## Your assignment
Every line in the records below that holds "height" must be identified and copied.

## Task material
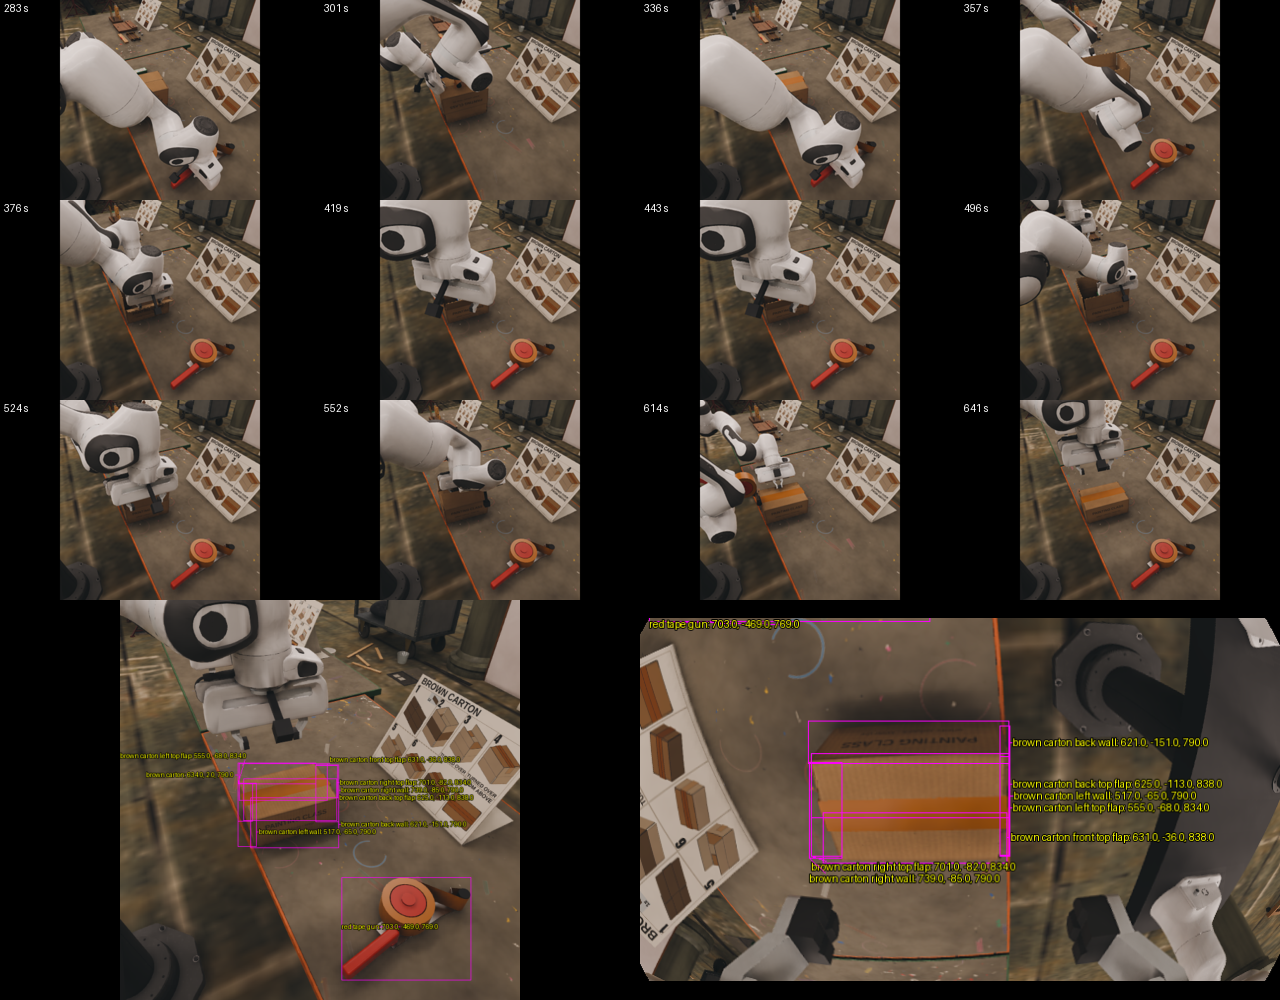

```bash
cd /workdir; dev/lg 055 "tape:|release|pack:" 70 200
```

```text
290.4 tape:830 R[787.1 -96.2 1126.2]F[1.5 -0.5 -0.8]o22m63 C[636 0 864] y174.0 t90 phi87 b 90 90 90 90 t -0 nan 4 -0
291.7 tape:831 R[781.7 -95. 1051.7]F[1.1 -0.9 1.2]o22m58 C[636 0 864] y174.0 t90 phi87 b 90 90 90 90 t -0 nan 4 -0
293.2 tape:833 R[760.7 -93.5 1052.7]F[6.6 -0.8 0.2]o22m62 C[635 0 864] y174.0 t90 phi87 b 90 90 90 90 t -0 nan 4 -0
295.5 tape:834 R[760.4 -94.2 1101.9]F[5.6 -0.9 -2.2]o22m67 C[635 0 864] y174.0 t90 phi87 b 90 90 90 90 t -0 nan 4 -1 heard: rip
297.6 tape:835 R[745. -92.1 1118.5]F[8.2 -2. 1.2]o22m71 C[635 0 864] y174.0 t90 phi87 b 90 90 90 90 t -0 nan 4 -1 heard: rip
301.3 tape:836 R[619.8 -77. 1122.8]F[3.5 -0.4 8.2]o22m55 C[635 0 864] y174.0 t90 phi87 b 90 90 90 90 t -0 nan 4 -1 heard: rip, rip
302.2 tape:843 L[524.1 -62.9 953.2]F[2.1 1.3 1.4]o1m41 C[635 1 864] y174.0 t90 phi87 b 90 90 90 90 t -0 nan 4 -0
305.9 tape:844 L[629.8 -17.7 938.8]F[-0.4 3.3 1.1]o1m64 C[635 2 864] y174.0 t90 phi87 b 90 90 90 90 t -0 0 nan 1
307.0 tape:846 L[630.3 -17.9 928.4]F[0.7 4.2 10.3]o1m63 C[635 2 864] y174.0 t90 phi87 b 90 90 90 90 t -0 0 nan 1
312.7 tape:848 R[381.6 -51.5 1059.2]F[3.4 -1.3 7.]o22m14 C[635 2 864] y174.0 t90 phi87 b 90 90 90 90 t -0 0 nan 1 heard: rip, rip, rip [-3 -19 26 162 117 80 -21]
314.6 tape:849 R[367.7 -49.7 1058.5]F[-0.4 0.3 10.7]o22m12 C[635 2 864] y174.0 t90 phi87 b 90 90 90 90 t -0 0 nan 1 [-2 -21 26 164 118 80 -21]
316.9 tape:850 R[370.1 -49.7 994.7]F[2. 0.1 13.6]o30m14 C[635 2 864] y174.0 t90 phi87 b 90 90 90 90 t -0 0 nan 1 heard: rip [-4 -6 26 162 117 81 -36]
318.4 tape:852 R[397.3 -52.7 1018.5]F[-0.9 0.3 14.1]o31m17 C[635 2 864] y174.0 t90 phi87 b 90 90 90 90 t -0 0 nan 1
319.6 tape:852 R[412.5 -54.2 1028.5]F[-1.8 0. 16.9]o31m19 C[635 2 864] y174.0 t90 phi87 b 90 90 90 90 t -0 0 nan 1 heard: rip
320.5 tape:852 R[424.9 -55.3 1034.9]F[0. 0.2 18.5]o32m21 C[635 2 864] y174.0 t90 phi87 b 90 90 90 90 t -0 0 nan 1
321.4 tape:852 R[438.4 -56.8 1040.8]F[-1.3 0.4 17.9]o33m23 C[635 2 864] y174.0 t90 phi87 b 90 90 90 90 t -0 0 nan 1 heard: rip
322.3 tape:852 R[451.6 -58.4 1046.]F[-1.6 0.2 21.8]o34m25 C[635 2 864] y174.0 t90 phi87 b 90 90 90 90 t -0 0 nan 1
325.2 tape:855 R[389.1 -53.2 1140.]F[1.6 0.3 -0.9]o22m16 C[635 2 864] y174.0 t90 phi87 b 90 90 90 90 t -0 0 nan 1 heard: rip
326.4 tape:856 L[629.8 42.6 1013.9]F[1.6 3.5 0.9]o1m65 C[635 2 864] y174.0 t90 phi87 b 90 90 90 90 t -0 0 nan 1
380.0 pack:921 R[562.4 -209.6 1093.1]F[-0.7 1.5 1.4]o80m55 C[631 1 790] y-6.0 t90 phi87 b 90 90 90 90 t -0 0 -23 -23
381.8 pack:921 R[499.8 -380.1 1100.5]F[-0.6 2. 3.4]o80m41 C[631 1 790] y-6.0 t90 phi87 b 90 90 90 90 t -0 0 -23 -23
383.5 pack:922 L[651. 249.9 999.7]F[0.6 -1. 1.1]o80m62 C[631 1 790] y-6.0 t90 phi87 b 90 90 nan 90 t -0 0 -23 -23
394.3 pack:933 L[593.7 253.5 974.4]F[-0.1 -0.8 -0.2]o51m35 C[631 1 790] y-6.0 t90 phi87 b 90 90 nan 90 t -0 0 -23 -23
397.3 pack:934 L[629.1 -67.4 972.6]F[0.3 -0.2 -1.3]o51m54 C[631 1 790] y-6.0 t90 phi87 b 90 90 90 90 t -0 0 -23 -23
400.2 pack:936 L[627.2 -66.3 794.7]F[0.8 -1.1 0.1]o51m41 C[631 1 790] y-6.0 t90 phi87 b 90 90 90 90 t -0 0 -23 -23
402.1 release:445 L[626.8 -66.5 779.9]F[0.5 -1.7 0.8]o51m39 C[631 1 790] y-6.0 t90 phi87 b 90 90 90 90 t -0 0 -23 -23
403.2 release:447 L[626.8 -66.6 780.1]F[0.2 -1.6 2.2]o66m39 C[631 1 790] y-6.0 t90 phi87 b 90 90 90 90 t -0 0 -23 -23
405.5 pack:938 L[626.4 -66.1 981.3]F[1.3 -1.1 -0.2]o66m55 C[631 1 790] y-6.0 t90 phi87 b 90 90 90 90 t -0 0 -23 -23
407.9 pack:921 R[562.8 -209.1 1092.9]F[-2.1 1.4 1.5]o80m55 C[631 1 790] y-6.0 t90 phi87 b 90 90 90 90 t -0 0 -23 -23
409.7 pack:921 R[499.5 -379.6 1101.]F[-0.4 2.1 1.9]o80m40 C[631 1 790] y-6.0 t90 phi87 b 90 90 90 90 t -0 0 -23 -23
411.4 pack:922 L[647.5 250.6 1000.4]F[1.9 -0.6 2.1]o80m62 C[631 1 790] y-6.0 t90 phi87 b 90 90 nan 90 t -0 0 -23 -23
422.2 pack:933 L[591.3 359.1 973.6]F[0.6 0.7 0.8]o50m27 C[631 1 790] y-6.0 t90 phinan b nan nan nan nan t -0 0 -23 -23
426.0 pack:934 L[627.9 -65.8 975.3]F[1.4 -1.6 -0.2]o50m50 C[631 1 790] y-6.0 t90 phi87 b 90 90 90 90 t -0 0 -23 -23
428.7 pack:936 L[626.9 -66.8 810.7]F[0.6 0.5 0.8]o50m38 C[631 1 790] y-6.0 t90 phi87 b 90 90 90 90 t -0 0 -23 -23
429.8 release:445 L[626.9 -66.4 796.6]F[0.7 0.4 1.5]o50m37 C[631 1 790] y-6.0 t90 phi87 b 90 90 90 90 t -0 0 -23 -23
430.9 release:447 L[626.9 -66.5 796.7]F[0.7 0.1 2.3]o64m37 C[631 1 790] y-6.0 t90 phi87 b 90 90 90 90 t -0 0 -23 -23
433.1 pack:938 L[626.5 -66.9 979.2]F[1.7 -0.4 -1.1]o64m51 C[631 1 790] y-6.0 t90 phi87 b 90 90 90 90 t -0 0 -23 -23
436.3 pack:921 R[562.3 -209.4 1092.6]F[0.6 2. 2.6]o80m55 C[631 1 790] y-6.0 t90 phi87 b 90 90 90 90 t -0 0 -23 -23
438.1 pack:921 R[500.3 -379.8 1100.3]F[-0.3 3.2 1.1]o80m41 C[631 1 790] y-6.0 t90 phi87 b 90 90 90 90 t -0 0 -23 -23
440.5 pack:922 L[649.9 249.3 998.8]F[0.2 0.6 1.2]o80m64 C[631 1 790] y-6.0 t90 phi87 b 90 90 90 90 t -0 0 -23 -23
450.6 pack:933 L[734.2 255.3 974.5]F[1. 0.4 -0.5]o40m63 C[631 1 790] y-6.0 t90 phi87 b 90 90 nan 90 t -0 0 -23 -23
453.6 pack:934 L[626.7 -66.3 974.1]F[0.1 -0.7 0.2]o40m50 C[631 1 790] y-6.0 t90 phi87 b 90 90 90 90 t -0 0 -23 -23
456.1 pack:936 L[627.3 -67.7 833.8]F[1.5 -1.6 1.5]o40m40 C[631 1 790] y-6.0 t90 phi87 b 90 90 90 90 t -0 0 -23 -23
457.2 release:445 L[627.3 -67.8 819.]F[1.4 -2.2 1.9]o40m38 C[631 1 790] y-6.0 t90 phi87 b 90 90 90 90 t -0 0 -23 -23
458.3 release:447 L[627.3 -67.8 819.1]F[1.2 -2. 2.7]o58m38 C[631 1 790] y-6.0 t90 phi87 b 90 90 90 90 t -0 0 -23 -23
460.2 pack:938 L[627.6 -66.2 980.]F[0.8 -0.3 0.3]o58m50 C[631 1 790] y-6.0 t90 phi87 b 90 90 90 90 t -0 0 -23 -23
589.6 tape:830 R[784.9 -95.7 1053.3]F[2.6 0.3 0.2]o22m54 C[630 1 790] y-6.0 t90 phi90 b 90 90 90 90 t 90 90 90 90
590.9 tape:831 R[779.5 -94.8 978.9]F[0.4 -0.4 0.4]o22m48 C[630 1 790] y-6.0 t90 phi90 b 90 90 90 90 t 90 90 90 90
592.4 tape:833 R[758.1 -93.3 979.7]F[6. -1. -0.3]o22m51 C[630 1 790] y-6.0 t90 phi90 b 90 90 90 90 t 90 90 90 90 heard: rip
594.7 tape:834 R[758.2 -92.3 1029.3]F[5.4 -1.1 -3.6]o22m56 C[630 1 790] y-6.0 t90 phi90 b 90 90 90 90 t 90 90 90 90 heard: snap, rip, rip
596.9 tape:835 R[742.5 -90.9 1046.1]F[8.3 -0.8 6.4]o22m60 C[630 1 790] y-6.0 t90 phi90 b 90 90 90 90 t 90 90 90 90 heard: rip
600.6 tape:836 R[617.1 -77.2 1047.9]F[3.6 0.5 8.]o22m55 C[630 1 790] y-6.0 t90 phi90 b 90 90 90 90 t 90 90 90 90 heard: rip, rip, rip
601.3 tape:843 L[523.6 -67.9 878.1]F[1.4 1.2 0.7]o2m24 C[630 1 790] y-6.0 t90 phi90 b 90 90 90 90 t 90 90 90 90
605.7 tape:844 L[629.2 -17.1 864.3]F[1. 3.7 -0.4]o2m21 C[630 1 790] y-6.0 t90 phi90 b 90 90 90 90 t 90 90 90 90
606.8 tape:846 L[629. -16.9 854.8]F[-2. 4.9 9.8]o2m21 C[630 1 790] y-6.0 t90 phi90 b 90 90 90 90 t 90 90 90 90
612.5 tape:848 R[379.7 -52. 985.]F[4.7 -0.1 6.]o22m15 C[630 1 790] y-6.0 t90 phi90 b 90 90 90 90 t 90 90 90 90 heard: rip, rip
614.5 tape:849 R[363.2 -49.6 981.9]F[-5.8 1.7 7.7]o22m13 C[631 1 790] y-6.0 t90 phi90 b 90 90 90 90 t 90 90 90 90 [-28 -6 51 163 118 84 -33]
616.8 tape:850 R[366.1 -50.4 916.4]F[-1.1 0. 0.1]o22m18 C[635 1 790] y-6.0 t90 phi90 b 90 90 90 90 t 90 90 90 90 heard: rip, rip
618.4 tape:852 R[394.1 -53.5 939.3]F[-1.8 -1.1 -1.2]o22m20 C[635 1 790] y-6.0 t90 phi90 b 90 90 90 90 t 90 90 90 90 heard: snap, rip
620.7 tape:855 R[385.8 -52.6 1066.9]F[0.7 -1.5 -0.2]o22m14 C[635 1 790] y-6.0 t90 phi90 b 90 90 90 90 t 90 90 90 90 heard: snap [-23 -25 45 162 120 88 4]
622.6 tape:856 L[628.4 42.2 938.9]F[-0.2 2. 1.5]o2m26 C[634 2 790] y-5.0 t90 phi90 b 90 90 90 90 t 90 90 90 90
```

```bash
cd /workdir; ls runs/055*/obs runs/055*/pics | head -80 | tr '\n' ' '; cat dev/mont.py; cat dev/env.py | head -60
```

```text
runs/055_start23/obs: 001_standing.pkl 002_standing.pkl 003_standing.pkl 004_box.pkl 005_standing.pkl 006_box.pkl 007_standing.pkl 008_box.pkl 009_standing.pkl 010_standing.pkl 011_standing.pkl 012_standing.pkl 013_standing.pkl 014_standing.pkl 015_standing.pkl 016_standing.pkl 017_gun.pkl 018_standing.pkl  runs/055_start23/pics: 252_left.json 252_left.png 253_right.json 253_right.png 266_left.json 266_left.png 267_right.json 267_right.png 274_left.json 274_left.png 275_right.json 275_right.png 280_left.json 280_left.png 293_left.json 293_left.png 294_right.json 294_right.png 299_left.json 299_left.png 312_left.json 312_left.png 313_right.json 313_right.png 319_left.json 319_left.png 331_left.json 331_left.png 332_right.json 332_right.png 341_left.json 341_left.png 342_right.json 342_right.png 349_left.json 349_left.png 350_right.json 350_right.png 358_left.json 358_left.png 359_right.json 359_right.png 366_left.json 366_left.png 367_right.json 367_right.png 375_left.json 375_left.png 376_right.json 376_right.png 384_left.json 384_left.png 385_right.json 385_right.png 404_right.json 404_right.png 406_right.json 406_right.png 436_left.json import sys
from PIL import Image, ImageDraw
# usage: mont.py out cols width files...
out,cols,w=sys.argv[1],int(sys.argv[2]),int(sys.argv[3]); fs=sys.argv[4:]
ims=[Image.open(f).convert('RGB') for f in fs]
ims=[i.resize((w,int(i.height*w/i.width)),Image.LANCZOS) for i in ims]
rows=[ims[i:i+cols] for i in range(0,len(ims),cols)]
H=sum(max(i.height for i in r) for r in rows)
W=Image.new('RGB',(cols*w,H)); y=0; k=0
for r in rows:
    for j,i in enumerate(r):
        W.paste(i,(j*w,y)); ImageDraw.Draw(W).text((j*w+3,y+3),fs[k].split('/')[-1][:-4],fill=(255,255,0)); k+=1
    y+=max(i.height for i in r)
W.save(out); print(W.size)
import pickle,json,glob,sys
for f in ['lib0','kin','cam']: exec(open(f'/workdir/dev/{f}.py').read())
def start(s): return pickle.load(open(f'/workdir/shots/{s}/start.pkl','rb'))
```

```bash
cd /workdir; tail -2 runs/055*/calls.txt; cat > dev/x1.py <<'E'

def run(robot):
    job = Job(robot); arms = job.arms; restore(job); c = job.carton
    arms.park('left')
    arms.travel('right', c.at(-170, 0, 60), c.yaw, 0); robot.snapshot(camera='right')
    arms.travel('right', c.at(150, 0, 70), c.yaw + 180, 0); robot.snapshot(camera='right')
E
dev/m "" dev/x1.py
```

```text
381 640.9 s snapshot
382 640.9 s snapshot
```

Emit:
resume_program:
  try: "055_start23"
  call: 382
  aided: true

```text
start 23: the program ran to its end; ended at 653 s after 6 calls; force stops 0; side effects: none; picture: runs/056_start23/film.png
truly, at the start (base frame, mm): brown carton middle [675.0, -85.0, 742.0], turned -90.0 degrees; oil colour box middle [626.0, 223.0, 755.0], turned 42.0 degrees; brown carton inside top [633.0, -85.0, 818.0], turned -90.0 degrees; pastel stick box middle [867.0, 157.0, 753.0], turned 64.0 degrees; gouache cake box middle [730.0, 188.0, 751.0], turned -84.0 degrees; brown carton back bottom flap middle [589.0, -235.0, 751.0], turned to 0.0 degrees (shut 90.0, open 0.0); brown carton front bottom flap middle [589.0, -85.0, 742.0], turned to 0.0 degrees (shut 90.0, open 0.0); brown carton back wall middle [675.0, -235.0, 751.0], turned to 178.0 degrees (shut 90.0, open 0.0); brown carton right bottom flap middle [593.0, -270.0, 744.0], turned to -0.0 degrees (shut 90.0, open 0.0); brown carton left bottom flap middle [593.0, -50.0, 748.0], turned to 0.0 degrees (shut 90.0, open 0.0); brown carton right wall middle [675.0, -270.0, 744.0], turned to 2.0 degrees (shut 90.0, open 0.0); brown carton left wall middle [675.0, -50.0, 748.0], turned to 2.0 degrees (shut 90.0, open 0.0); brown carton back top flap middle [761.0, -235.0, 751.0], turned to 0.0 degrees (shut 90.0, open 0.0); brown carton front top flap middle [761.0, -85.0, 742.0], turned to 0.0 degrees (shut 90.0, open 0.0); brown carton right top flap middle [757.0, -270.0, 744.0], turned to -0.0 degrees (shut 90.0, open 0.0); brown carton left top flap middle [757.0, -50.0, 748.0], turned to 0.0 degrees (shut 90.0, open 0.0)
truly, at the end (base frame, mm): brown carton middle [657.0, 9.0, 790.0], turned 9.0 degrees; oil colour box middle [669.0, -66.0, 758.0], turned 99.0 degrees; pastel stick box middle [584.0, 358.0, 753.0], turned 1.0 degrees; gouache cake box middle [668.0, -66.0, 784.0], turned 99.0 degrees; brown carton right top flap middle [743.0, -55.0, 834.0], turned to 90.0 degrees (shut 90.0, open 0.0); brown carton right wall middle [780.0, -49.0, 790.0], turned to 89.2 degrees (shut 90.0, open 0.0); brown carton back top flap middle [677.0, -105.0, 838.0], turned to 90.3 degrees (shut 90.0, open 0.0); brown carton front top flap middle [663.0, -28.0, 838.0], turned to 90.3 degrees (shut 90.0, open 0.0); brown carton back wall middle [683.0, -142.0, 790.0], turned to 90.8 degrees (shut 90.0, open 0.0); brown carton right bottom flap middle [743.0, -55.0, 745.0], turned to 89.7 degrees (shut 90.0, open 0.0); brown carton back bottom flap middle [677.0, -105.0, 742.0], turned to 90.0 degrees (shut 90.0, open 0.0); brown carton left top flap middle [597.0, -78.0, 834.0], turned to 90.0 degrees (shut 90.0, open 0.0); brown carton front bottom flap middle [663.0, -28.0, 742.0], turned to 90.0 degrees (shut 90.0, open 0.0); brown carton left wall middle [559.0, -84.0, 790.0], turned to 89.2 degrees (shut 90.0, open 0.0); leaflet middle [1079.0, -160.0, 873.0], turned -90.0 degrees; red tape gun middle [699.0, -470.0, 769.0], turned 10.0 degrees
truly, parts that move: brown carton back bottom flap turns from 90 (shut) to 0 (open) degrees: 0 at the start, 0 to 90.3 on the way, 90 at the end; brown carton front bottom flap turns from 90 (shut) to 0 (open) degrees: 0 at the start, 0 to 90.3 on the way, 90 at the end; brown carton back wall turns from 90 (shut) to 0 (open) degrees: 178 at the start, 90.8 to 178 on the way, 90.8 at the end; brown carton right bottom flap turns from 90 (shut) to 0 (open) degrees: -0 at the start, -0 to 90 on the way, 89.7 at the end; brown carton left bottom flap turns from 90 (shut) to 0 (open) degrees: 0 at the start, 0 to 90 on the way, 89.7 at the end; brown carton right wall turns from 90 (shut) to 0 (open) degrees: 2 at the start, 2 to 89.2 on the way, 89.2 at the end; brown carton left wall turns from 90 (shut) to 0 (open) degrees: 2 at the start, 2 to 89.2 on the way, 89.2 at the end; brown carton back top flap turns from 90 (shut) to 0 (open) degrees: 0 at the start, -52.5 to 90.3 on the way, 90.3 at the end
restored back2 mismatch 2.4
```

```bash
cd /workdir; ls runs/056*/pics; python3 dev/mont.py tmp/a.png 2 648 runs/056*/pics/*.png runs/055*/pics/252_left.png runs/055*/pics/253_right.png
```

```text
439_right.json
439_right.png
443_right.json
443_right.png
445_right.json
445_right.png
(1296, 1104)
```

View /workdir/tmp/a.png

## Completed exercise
ims=[i.resize((w,int(i.height*w/i.width)),Image.LANCZOS) for i in ims]
H=sum(max(i.height for i in r) for r in rows)
    y+=max(i.height for i in r)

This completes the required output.